London, 9 October 1838.
Dear Mrs. Oakley,
You have been much upon my mind since I saw you, and I desire to be a fellow-helper of your joy, and to hear that the Lord comforts you in all your afflictions. It has pleased God to put a worm to every gourd that you have planted, so that all things in this life wither, and it is a mercy to you that they afford no shade nor repose for your flesh. It appears to me that God has some better things in store for you, and will teach you that whom he loves he chastens, and scourges every son that he receives. This is hard to believe and understand; but as it pleases God to sanctify these afflictions by humbling our souls in the dust, and there showing us his lovingkindness under them, so shall we discern his wisdom in all his dispensations, and wonder at the pains he takes to bring us out of the world and the spirit of it, and to make us more in earnest to seek for a better inheritance. If your troubles work as mine have done and yet do, they lead you to daily communion with the Lord, and to be greatly troubled at the thought of grieving the Holy Spirit by lightness in thought, word, or deed; for if he condescend to give us his company, he will be honoured and cherished; "Him that honoureth me I will honour;" and we never more honour him than when we lament and mourn his absence. This is true love; especially if we put our mouths in the dust for the causes of his hiding his face from us, which will easily be discovered if we are in the habit of watching what goes on within. This is walking in the Spirit; and if we thus walk, we shall not fulfil the desires of the flesh. The sweet influence of the fear of God will be as a sentinel at the door of our hearts to stop the entrance of folly, and if through the power of temptation it enter there, what struggling and restlessness will be found (where the conscience is kept tender) till Christ comes with his whip of small cords, and drives it out. This will be the continual warfare, and we must learn of the Lord how to be good soldiers, and endure hardness; for it is hard work (I find it so) to deny self in all its various branches.
There is nothing will grieve the Holy Spirit, nor cause him to depart, sooner than the giving of the right hand of fellowship to dead professors that rest in the letter, and know nothing of the exceeding sinfulness of sin, nor of his holiness, but are hardened in a presumptuous confidence. You and I know by the grace of God that the true evidence of a child of God is to fear always, and to tremble at his word; for the Lord declares it is to such he will look: and you and I know that one look from the Lord Jesus Christ is worth more than ten thousand worlds, and assures our hearts of God's everlasting love to us in Christ Jesus.

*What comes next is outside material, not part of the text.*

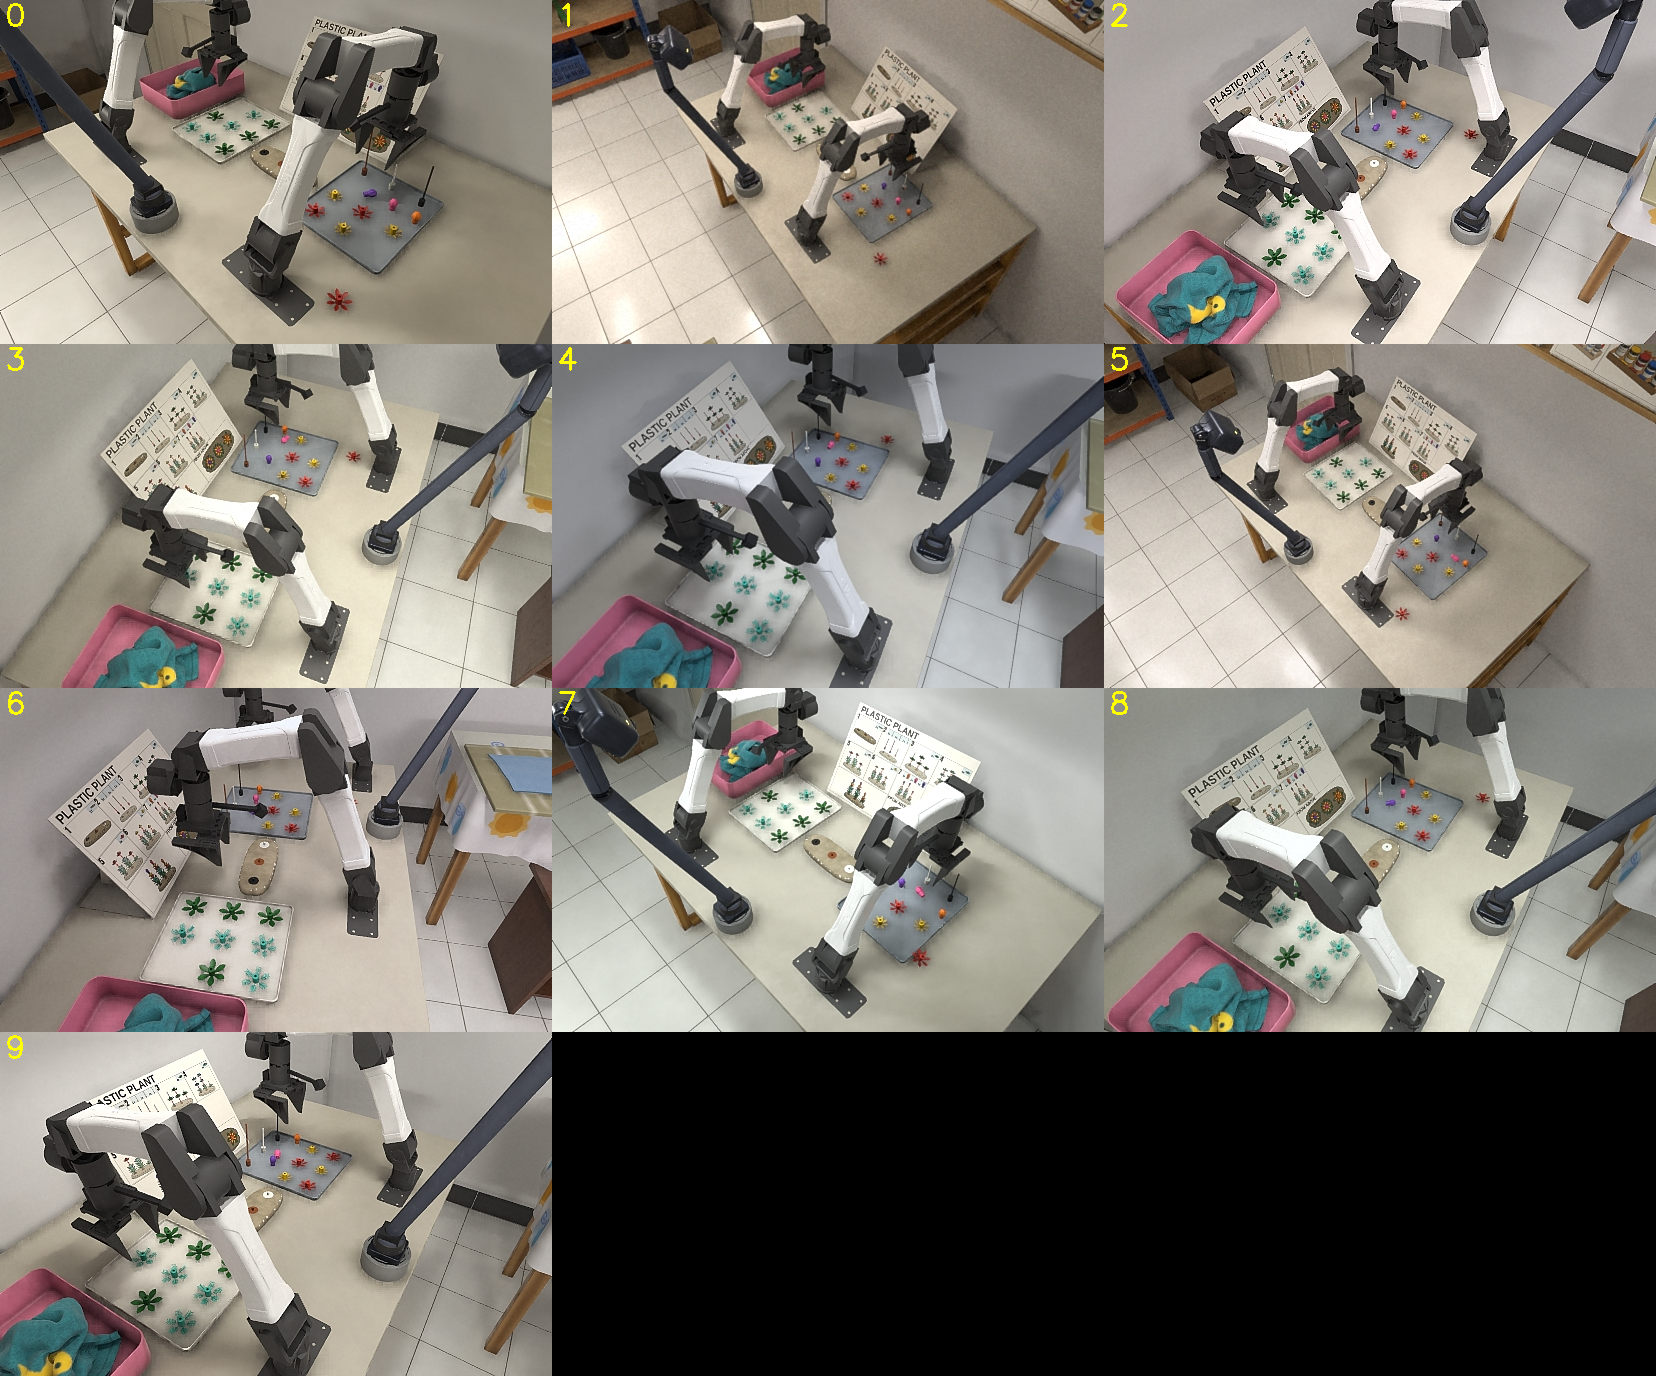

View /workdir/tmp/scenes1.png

Search daily for this Friend, as you would for hid treasures, and you will surely find him from time to time. His presence will compensate for all your bodily pain, family troubles, and worldly anxieties; and while it lasts you will be able to see all things in their right aspect, and that he can do you no wrong. Stick close to him; pursue him in his word; do not mind any of his disciples crying, "Send her away, for she crieth after us." Give him no rest; pray without ceasing; and you will find that he will say what he said to the poor woman of old - "Be it unto thee even as thou wilt;" and I am sure that under this influence you will leave all to his management, with all the heart, mind, and strength. Can your poor husband understand these things? If he can, tell him from me to seek the Lord incessantly.
From your affectionate friend in the Lord, J. B.